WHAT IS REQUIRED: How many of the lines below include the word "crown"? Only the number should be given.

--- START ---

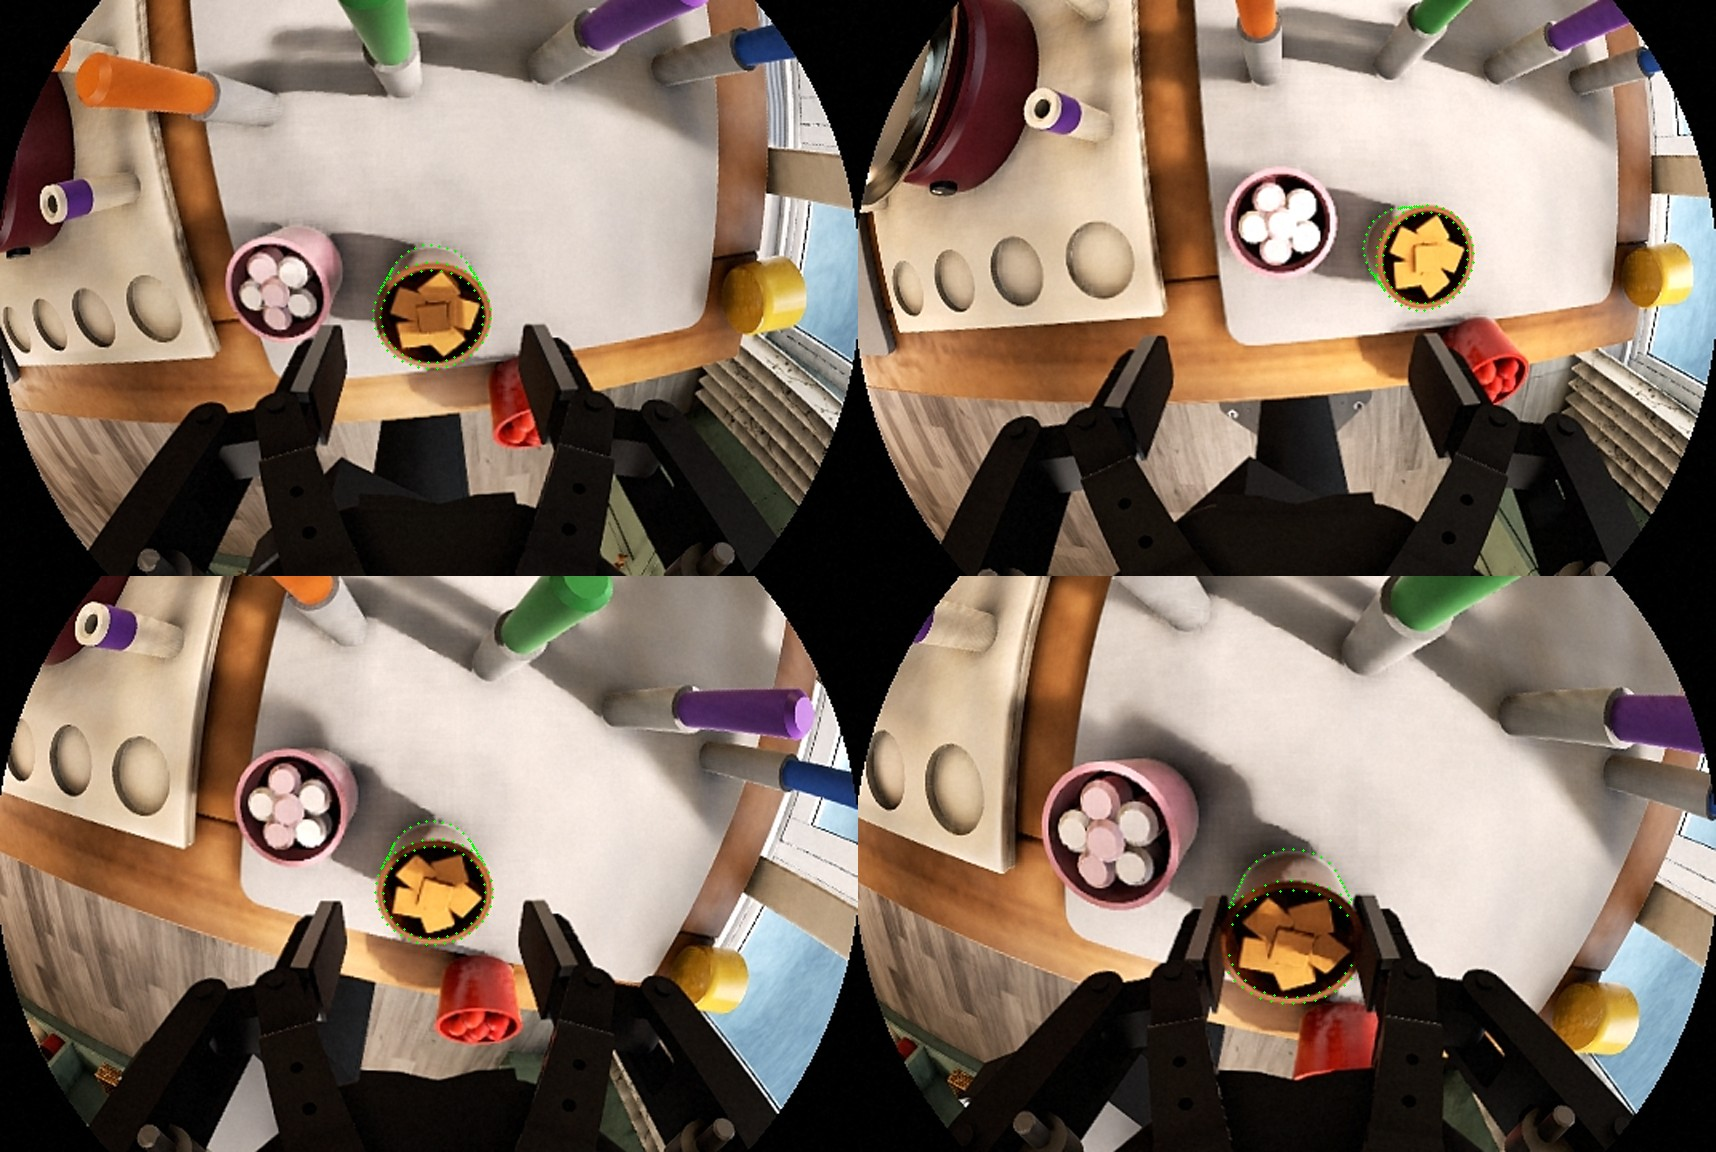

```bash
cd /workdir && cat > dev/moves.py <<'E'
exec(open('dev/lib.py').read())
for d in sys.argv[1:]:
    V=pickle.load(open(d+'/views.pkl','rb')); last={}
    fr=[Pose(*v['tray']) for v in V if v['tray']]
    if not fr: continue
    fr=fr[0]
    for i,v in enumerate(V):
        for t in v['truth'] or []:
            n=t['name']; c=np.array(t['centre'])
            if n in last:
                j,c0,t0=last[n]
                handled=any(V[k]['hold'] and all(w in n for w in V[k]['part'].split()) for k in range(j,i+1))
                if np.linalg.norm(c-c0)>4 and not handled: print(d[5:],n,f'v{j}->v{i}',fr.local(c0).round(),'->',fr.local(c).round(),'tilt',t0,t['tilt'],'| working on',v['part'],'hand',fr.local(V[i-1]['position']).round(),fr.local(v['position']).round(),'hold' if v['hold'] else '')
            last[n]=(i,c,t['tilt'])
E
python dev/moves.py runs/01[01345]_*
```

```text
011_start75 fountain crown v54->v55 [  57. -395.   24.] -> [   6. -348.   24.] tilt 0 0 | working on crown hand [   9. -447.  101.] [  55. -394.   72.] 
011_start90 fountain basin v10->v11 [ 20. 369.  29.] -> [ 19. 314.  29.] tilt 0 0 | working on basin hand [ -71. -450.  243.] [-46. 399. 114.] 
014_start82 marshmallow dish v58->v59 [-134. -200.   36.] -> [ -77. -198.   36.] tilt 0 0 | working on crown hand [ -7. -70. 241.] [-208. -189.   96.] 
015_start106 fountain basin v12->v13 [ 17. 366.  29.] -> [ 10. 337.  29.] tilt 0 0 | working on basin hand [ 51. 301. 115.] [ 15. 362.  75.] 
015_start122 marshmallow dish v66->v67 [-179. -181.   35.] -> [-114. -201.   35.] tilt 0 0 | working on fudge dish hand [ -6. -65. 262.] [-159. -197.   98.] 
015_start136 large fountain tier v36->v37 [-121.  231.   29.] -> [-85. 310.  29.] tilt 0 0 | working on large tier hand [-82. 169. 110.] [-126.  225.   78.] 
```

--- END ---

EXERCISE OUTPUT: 2